Jumped in six days ago, the dailies started three days ago, and there have been two prompts so far (Mondays – Wednesdays – Fridays. It’s Wednesday today, so…), and I am already having a blast.

The dailies are about writing something, anything, daily, for 100 days in a row. Been there, done that. Not a problem at all for me.
But never have I done it in a community like this one. Never with so many people willing to share, to encourage, to question, to cheer and hook up with on this journey of ours for the next 150 days or so.

The prompts are a thrice-weekly prompt. Intended to get me thinking, writing, creating.
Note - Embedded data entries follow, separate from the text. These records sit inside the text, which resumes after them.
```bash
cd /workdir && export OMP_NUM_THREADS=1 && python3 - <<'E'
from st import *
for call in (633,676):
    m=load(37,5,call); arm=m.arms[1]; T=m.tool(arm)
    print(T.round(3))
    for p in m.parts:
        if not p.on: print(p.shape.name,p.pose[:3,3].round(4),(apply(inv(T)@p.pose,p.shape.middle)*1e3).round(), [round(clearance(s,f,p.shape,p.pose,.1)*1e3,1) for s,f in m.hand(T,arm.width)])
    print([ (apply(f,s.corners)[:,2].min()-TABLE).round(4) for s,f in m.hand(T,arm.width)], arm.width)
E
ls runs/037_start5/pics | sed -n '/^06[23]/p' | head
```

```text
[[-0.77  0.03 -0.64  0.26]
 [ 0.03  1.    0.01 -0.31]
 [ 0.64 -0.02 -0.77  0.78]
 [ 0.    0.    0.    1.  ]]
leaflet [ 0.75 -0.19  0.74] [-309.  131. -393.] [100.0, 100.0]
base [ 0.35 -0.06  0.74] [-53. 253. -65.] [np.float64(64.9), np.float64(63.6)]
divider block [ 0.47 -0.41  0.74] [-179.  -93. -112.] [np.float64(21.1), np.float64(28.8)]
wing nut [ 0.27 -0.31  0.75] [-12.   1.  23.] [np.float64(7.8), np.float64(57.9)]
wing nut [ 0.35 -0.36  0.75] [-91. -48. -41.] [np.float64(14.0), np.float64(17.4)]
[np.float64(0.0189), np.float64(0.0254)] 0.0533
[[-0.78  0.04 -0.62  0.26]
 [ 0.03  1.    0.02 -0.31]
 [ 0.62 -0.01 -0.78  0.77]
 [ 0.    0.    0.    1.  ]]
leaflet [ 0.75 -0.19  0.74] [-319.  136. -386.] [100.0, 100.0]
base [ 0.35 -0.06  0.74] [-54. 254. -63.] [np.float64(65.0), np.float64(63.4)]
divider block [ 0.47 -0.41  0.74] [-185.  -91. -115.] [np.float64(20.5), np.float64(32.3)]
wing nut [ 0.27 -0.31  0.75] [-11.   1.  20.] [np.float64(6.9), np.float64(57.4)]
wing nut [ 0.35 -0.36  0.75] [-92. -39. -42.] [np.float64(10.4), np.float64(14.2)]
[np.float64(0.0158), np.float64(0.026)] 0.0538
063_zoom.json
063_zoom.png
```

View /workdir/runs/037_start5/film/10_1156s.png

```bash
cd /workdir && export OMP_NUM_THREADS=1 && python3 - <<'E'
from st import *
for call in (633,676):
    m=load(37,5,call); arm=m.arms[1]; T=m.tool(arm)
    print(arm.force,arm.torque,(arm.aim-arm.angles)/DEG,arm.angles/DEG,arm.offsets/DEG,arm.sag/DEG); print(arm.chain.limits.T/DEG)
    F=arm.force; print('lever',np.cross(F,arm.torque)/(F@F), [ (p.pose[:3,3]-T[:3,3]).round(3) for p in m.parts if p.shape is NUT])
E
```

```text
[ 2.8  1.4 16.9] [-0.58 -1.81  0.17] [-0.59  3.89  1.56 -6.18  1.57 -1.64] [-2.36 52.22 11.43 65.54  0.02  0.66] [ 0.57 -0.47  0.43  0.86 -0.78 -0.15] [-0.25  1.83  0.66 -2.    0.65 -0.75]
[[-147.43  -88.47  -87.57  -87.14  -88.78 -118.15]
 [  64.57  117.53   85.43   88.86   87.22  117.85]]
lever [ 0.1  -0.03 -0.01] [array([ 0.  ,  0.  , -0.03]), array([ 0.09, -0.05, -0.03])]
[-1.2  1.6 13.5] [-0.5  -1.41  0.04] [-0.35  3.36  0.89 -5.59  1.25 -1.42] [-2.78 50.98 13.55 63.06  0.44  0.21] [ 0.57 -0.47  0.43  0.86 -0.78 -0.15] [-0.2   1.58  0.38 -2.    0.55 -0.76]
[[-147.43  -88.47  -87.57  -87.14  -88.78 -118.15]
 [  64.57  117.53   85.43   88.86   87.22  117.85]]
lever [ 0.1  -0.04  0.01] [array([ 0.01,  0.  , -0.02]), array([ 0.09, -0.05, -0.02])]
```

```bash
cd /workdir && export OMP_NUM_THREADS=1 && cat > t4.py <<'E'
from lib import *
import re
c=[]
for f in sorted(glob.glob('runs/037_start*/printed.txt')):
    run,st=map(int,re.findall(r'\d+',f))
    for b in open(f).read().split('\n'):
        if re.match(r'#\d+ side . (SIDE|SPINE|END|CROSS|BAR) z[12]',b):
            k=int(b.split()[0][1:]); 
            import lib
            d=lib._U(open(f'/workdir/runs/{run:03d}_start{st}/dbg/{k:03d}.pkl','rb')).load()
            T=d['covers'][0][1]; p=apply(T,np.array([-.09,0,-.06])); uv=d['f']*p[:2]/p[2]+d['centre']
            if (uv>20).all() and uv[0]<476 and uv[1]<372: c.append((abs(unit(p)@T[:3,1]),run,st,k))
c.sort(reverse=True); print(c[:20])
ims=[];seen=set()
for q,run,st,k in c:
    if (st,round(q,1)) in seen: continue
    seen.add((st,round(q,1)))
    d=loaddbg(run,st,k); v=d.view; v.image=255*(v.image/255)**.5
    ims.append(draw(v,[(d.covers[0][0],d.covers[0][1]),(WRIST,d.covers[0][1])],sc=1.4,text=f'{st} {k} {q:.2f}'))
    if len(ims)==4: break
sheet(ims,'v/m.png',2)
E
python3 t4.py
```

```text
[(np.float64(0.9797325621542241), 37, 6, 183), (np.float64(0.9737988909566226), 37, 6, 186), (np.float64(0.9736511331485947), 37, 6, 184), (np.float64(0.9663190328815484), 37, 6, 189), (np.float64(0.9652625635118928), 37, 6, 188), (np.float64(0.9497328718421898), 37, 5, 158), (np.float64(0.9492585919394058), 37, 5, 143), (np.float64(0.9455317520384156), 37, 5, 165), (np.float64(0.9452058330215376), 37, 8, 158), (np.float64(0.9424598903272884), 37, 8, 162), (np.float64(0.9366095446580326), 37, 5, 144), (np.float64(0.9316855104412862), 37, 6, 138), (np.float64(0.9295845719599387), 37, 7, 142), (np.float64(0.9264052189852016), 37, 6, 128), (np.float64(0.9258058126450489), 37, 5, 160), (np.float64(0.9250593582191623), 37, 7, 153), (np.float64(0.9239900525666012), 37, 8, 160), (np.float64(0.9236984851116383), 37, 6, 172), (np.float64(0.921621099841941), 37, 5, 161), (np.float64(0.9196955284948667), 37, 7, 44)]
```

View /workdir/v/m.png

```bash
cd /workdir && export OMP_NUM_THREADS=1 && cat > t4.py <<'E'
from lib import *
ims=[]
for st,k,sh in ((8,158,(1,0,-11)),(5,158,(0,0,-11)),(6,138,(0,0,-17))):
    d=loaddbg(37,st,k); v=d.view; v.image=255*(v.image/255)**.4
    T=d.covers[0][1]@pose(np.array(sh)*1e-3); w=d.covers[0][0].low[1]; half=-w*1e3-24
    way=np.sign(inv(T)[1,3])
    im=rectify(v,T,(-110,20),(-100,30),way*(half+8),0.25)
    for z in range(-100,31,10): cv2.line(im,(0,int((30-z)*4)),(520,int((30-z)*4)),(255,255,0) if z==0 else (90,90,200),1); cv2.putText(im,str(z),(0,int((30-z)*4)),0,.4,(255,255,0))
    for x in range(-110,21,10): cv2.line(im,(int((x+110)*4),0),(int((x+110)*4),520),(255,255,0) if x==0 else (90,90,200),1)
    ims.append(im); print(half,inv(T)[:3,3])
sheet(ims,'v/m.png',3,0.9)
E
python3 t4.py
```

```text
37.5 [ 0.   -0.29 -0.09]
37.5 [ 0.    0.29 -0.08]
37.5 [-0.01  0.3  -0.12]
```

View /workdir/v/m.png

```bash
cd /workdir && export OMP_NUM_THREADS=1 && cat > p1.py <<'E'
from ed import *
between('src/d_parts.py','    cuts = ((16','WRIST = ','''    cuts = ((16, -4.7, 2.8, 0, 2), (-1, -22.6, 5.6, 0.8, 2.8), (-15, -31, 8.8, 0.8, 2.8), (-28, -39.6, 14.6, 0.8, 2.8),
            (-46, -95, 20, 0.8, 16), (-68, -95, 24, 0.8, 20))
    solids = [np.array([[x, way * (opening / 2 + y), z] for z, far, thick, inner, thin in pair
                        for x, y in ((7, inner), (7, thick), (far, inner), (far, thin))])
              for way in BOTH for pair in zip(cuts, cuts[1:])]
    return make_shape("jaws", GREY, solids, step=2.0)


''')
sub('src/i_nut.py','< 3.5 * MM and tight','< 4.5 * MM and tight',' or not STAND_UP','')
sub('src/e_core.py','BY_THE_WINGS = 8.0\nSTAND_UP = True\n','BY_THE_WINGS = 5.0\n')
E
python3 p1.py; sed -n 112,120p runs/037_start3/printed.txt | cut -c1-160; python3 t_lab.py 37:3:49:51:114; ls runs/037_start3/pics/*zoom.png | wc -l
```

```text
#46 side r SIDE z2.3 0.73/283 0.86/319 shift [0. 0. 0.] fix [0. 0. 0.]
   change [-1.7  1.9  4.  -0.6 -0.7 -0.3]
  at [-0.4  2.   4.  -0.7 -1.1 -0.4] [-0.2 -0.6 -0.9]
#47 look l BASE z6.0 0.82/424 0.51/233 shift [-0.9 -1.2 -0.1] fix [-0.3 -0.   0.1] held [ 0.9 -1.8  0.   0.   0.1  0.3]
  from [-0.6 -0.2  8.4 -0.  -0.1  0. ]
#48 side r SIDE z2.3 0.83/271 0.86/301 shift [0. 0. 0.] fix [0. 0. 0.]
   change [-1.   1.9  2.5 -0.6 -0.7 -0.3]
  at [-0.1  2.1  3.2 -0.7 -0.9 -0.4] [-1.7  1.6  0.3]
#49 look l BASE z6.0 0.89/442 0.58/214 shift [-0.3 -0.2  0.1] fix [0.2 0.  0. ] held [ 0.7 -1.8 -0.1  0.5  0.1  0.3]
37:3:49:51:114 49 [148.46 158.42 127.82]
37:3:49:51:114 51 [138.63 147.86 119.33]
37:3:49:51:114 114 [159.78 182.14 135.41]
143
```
Answering from instinct rather than figuring things out. Putting pen to paper (or finger to keyboard as it were) and letting what-ever-wants-to-come flow out of me.

My calendar is more full than I feel comfortable with. I have a huge capacity for Doing. No doubt. But in the past six-seven years, I’ve cultivated my capacity for Being as well, and with a full calendar, there’s less room for the latter, unfortunately. So I have been low on energy. I’ve been tired. Feeling drained. Putting pen to paper (fingers to keyboards, sure, yeah, of course, but it just doesn’t sound as poetic, does it?) have resulted in… naught. Nada. Zilch.

And now, three dailies and two prompts later… I am buzzing. Alive and kicking! Inspired, energized, On. And very curious to see what want’s to happen here!